Senadores de Arolde Oliveira, Alvaro Dias, Oriovisto Guimarães e Major Olimpio divulgaram manifesto com críticas ao projeto contra o abuso de autoridade (foto: Leopoldo Silva/Agência Senado)

Vale observar que o Senado atravessou uma mudança radical na sua composição entre a aprovação do projeto, em 2017, e o momento atual. Dos 81 senadores de hoje, 49 não tinham mandato naquele ano. Isso pode ajudar a explicar por que a Casa agora se encontra tão dividida em relação a uma lei que ela mesma aprovou com maioria significativa. Dos 54 senadores que deram aval ao projeto, 34 não estão mais no Senado — 63% dos que votaram “sim”.

Quem encabeçou a oposição à lei foi o senador Oriovisto Guimarães (Podemos-PR), articulador do manifesto pelo veto integral.
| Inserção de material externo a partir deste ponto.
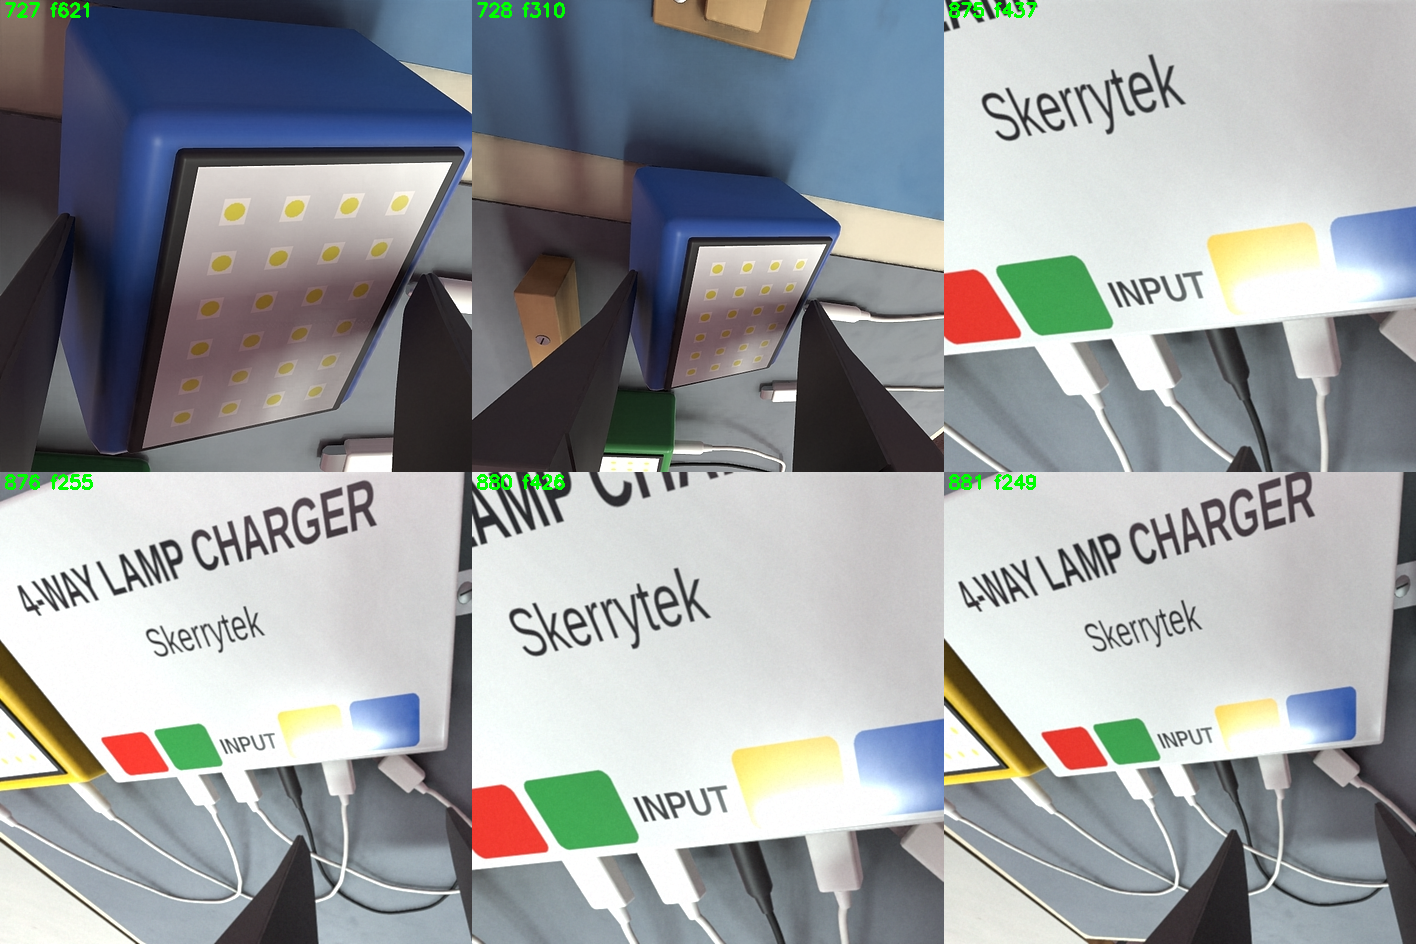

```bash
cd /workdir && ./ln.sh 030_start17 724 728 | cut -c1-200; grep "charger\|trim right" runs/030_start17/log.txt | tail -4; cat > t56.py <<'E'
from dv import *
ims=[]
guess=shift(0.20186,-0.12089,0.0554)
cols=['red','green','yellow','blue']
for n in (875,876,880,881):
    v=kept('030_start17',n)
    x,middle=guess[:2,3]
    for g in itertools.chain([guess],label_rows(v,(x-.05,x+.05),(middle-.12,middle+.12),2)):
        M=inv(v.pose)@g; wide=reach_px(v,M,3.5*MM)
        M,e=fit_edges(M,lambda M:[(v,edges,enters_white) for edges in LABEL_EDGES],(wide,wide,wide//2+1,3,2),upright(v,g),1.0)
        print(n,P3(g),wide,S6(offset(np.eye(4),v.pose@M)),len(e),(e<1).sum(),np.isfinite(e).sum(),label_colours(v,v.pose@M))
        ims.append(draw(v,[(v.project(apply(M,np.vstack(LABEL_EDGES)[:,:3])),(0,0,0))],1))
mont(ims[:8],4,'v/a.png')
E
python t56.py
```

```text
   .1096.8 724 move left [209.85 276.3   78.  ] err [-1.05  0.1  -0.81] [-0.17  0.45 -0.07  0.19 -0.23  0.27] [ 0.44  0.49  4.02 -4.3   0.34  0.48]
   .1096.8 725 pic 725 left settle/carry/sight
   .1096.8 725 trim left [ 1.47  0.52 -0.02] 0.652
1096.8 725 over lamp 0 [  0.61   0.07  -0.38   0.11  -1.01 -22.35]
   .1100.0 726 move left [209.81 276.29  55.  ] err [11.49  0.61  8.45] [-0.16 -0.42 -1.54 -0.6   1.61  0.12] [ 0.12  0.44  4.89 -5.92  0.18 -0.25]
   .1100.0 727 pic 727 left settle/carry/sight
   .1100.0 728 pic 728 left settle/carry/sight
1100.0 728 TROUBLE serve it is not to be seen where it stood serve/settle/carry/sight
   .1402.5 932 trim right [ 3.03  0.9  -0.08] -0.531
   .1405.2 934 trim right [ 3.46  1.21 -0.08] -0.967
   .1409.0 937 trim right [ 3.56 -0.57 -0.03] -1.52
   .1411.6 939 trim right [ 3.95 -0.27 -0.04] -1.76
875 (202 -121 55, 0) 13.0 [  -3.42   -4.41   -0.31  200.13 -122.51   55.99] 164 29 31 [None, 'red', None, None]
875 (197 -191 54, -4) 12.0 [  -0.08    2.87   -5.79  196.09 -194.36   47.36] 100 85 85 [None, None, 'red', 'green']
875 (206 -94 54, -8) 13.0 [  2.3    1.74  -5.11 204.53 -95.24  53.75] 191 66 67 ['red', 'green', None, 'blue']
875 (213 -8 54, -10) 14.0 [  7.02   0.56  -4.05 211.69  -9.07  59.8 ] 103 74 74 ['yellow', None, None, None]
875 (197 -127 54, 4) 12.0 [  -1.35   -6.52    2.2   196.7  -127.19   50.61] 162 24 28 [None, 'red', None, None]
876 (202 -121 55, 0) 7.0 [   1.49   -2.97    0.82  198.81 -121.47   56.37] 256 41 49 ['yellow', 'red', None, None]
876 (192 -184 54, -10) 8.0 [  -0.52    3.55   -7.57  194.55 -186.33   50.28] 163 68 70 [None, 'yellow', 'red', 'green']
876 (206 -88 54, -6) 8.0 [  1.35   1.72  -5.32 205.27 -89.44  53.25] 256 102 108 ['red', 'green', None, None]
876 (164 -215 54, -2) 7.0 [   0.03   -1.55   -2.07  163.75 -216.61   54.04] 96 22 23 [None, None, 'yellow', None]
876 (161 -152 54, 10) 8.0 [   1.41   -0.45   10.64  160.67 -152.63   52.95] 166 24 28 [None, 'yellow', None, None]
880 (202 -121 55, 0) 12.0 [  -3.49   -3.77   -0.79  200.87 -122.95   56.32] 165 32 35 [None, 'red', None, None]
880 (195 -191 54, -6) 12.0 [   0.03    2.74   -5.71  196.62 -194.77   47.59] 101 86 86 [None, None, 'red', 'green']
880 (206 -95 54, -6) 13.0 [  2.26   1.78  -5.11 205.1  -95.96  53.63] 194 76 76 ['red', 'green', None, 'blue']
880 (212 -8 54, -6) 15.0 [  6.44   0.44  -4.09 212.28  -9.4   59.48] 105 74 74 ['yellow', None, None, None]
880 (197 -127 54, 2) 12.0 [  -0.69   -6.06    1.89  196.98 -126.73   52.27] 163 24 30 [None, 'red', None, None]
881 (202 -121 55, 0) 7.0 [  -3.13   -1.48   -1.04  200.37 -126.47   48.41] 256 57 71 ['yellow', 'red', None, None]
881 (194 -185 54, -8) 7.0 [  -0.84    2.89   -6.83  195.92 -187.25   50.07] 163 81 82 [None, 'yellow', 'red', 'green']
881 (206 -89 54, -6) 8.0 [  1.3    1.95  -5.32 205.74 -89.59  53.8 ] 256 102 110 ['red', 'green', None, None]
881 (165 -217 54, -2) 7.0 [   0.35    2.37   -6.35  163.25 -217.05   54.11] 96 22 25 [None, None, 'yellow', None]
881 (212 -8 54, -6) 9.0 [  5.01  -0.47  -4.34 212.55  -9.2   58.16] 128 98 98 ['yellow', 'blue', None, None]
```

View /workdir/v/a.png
Para ele, a lei nasceu como uma reação à Operação Lava Jato, tendo sido impulsionada por políticos que estavam na mira de processos judiciais. O senador destacou a renovação que se deu no Parlamento, desde que a Lava Jato surgiu, e afirmou que isso deveria levar a uma nova discussão do tema.

— Se fosse preciso uma nova lei contra o abuso de autoridade, que viesse do ministro [da Justiça] Sergio Moro, que viesse do governo. Que não fosse algo que nasceu quando a maioria dos senadores não eram senadores. É uma volta ao passado. Nosso país já é outro, e ela não reflete a composição de forças dos dias de hoje.

Oriovisto afirma que o texto da lei é vago e sujeito a interpretações, o que deposita uma nuvem de ameaça permanente sobre a cabeça dos agentes públicos, especialmente os da Justiça.

Essa opinião também foi compartilhada pelo senador Alvaro Dias (Podemos-PR). Após a sessão que derrubou parte dos vetos, Alvaro lamentou a decisão do Congresso e antecipou as suas repercussões.

— É um desestímulo a investigadores, policiais, membros do Ministério Público e da Justiça. Há uma ação limitadora nesse projeto. O objetivo é intimidar, atemorizar, impedir o aprofundamento de investigações.

Por outro lado, o senador Humberto Costa (PT-PE) está entre os parlamentares que votaram a favor da lei durante a sua passagem pelo Senado e que mantiveram o mandato. Ele defendeu a derrubada dos vetos e a restauração do texto aprovado pelo Congresso, por acreditar que as limitações criadas por ele são positivas para a sociedade.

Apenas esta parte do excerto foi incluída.